Step One: Start with writing down your roles.
To help guide our long-term goals and even our daily choices, we need to put down in ink what roles are most important to us.
Writing down our roles keeps them in our awareness and helps us pay attention to all the important dimensions of our life. As you do your weekly planning, you’ll find that you don’t necessarily have to set a goal in every role every week. Some weeks may require a focus on only a couple of roles in order to achieve what you want.
Each role must be seen as a stewardship. You have been entrusted in life to fulfill each of these roles. They are your roles. You’ve chosen them. You also choose the goals for each role. Remember, it is YOUR choice.
Step Two: Prioritize your roles.
Look at your list and start prioritizing your roles in order of most important to least important.
You might be looking at your list of roles and thinking, “Boy! I’ve got a lot of roles to prioritize!” Being involved in lots of people’s lives is a good thing, but too much of even a good thing can lead to burnout. Are there some roles that are causing you a lot of unneeded stress?
Perhaps you’ve taken on a few roles that don’t provide any fulfillment and take away time from the roles that are truly important to you. You might then consider pruning those “dead” roles away to strengthen your core responsibilities. This can be tough to do, especially if what you’re eliminating is a “good” thing. But you don’t want the good to become the enemy of the best.
Step Three: Determine your contribution in each role.
Try not to think of your roles in terms of “to-do” lists. Roles are never just about what you do but are ways through which you express who you are.
Would your actions align with your values? Write a statement for each role describing how you want to be in that role and the contribution you want to make.
List all the roles you play in your life. Then pick the very few where it doesn’t feel right to settle for ordinary. Especially in our relationship roles, we ought to feel some obligation to the other person to bring our best self. If you want to be a ho-hum spouse or parent, you might be missing the point of those relationships.
Step Four: Define success in each role.
While we are all given job descriptions for our professional roles, most people have never stopped to ask what kind of parent or friend or spouse they want to be.
What words do you associate with extraordinary in that role? The clearer you can paint that vision, the more likely you will accomplish it.
Remember that this isn’t extraordinary compared to other people; it’s compared to what you would default to, your ordinary mode—what I call “cruise control.” This is an extraordinary wholly defined by you.
There really is no generic definition of extraordinary in your roles. You choose.
Step 5: Schedule one action a week that gets you closer to who you want to be.

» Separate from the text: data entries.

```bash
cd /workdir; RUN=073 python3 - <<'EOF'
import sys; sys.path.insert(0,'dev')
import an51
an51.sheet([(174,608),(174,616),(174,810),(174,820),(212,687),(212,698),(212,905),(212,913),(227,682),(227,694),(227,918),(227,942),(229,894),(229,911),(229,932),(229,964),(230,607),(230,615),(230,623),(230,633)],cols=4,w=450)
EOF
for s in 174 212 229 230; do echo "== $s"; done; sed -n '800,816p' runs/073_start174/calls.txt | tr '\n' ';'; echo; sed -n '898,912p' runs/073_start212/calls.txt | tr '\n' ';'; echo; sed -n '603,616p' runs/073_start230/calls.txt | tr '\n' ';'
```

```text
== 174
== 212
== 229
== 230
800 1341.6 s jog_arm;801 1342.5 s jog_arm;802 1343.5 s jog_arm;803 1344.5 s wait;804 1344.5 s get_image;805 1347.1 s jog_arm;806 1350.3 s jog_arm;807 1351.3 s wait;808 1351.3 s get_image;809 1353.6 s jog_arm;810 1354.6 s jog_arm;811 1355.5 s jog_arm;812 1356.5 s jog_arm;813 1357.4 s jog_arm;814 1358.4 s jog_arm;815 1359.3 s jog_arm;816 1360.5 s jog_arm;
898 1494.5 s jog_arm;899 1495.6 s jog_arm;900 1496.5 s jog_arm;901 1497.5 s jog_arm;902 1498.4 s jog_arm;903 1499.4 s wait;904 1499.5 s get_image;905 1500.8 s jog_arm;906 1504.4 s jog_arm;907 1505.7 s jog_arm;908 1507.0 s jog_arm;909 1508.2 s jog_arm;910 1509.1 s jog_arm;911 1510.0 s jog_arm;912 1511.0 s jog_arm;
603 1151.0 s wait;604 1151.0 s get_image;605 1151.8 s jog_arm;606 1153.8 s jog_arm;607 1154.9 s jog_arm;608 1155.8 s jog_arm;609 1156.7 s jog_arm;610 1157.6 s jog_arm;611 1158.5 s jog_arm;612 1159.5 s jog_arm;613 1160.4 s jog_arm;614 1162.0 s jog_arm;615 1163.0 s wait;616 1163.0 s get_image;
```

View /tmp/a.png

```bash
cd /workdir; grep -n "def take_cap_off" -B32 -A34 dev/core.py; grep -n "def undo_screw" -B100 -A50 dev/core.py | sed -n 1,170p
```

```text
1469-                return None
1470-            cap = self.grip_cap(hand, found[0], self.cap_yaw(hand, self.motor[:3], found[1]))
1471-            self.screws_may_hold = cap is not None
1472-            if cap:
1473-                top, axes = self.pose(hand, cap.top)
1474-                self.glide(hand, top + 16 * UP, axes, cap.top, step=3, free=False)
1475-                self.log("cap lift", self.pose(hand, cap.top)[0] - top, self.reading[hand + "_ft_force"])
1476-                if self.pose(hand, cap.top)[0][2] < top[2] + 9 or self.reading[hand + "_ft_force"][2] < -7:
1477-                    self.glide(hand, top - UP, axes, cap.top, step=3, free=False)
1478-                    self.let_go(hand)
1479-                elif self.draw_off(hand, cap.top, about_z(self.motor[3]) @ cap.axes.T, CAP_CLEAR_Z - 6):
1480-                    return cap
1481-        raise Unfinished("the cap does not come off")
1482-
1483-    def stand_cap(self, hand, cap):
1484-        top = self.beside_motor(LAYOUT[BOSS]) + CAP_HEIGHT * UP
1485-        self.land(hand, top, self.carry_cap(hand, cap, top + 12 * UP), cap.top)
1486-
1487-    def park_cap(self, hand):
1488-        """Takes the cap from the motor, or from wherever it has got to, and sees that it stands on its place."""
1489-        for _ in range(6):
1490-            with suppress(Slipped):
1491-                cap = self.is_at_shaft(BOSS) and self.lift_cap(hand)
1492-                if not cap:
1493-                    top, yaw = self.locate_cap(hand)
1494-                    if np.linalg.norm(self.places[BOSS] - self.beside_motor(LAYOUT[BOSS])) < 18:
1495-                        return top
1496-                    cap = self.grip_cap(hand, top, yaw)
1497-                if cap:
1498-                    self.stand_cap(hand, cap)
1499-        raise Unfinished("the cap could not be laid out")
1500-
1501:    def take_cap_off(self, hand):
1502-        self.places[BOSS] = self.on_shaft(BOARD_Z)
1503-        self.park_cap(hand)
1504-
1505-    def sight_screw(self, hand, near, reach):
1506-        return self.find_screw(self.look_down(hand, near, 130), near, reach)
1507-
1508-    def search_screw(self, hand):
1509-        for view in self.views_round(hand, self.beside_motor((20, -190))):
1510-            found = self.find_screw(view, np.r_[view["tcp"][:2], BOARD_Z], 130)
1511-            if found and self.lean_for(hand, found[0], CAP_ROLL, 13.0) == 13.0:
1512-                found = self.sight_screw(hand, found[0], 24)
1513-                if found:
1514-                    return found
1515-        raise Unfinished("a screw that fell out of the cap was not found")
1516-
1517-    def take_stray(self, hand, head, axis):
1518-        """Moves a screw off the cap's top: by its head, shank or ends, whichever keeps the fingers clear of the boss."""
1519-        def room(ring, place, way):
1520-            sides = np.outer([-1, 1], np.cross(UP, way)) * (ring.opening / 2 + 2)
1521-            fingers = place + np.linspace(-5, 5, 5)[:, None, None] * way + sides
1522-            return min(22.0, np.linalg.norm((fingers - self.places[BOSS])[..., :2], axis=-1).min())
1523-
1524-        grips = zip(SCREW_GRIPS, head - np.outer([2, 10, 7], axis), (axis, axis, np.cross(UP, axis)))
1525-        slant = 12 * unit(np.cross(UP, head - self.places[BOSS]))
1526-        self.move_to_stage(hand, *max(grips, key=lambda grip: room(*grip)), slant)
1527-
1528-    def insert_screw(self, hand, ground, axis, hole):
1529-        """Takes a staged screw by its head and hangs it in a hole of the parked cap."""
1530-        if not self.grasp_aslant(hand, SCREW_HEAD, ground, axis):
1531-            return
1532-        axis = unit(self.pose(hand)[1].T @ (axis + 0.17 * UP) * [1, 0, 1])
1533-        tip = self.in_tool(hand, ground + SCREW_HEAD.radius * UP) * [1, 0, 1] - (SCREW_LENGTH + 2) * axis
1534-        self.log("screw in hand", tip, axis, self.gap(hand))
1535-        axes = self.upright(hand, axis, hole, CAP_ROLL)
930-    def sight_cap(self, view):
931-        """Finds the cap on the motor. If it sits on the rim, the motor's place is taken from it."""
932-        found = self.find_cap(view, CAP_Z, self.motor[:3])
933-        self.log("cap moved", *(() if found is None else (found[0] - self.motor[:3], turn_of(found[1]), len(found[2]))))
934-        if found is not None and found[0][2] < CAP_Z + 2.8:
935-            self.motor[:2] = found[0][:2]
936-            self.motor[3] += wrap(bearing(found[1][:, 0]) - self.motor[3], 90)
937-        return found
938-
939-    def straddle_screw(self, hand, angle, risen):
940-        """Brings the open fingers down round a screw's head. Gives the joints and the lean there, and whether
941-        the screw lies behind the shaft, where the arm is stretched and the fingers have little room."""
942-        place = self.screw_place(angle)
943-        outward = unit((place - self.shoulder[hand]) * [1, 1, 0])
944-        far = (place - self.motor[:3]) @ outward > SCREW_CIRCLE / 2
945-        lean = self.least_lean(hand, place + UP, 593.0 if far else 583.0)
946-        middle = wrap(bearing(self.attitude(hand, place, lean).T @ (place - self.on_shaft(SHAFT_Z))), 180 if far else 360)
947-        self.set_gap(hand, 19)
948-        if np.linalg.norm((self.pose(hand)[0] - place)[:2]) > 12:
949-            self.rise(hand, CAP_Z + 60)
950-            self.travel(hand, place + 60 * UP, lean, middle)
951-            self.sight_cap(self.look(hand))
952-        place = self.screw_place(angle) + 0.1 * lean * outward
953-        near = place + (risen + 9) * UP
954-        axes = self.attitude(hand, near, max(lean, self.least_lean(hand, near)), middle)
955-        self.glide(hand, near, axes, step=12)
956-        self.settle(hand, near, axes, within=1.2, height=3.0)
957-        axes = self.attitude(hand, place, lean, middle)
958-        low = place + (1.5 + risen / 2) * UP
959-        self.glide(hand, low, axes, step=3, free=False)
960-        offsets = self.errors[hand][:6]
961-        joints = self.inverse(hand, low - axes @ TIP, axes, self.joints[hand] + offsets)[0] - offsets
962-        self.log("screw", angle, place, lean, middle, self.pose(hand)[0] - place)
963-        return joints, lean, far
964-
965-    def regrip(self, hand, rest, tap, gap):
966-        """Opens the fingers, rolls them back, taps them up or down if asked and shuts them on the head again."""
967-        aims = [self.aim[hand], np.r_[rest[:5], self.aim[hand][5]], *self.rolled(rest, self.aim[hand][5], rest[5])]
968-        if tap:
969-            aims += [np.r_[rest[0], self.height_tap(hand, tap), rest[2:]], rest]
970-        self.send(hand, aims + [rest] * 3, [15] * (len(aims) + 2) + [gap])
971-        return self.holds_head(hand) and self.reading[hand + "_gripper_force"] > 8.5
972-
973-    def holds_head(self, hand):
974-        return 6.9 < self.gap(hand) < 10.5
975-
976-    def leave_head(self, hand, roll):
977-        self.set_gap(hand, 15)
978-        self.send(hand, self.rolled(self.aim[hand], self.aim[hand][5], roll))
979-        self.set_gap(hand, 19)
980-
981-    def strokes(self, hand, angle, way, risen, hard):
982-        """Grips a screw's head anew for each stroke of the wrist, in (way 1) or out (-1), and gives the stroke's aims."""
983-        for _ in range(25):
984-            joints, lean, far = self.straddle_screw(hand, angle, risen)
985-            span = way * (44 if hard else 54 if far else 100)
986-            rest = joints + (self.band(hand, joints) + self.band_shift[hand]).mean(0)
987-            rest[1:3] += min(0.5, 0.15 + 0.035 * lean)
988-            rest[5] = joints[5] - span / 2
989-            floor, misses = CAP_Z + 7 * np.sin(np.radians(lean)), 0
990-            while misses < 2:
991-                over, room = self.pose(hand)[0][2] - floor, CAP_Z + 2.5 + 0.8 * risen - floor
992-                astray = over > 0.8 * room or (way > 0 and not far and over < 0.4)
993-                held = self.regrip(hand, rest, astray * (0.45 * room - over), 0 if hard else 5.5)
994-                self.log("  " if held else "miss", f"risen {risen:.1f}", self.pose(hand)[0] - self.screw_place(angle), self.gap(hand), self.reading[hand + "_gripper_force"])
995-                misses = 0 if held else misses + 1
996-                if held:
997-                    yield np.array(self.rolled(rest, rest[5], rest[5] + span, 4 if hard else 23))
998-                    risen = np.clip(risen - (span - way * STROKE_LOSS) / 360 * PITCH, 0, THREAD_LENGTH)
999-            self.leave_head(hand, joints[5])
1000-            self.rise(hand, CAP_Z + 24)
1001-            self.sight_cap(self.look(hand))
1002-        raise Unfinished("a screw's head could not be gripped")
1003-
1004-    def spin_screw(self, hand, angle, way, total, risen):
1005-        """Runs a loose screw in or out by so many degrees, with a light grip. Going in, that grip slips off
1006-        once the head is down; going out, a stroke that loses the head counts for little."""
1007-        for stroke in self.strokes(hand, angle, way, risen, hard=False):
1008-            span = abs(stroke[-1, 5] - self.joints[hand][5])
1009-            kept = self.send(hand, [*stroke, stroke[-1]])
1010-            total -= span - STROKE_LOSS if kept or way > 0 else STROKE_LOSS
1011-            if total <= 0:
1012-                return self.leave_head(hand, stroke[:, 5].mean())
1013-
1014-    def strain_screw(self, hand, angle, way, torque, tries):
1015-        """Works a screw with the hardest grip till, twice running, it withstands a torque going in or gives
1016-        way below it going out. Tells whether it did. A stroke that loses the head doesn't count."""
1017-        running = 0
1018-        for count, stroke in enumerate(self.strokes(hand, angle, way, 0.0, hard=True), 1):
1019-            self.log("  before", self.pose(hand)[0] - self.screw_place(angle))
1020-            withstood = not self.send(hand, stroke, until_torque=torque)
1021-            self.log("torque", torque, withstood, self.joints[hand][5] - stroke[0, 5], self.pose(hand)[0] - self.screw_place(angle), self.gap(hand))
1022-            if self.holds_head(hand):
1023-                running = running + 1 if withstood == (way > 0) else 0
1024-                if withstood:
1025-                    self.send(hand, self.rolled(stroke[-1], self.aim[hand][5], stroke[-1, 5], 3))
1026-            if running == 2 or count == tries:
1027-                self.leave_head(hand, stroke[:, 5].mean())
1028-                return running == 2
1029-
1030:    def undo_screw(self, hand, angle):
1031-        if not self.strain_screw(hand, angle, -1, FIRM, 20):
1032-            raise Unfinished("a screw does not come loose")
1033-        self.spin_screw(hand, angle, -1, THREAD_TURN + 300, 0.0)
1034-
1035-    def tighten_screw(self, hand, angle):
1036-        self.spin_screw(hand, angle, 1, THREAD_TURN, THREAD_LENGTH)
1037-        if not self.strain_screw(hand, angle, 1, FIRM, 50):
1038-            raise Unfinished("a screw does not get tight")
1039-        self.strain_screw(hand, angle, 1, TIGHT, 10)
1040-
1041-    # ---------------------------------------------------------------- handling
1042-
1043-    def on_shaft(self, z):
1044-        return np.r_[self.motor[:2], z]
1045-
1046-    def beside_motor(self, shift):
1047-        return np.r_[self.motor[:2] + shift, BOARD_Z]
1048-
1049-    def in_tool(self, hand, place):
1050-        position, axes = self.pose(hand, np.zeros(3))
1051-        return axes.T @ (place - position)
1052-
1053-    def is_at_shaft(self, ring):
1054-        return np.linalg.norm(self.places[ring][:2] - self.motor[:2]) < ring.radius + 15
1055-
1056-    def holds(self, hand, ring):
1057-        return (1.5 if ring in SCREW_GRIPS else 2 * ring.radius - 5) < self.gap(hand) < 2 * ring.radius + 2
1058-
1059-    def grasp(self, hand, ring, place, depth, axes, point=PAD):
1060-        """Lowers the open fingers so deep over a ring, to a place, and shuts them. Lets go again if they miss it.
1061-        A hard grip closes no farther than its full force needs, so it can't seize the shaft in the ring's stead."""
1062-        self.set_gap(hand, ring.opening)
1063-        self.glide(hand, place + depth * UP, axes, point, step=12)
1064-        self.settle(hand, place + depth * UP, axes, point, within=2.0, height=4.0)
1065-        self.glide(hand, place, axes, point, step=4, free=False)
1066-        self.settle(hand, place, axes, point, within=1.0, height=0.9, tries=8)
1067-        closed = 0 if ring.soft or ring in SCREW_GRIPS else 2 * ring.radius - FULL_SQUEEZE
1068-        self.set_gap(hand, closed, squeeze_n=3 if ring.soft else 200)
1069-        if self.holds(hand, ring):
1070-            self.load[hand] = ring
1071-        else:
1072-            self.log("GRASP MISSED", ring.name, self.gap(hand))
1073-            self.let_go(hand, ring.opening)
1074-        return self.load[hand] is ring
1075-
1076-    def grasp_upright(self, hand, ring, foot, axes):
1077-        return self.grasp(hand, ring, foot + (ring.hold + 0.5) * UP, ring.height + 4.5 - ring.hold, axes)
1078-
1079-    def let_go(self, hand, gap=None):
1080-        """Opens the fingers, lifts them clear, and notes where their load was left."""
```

Before your week begins, sit down with your list of roles and pick one thing you could do that week to get closer to extraordinary. And here’s the key: put it on your calendar.
Ask yourself, “What one thing can I do this week in this role—that you’re not doing now—that if you did on a regular basis, would make a tremendous positive difference in this relationship?”
These actions don’t have to be complicated:
- “I’m going to compliment my spouse every day.”
- “I’m going to read with my child after dinner.”
- “I’m going to take my team members out for lunch.”
You can see why you have to limit the number of important roles—five new actions in a week is a lot on top of what you already have going on. If your list feels overwhelming or you have an especially busy week coming up, you can scale back in a couple ways:
Simplify each action: text a friend or buy concert tickets for next month—five-minute commitments that still make an impact.
Focus on fewer roles that week: perhaps you choose an activity just for leader and spouse.
The power of going small.
Don’t underestimate the power of these small, deliberate actions. Even if you only do something every other week, you’re closer to extraordinary than you would be in default mode.
Don’t get discouraged. Life is a journey—of course we’re going to stumble and get off track. That’s okay! Pick yourself up and get back on your path towards extraordinary.
You can live your life on cruise control, responding and reacting to whatever comes your way. Or you can reach for extraordinary where it counts most.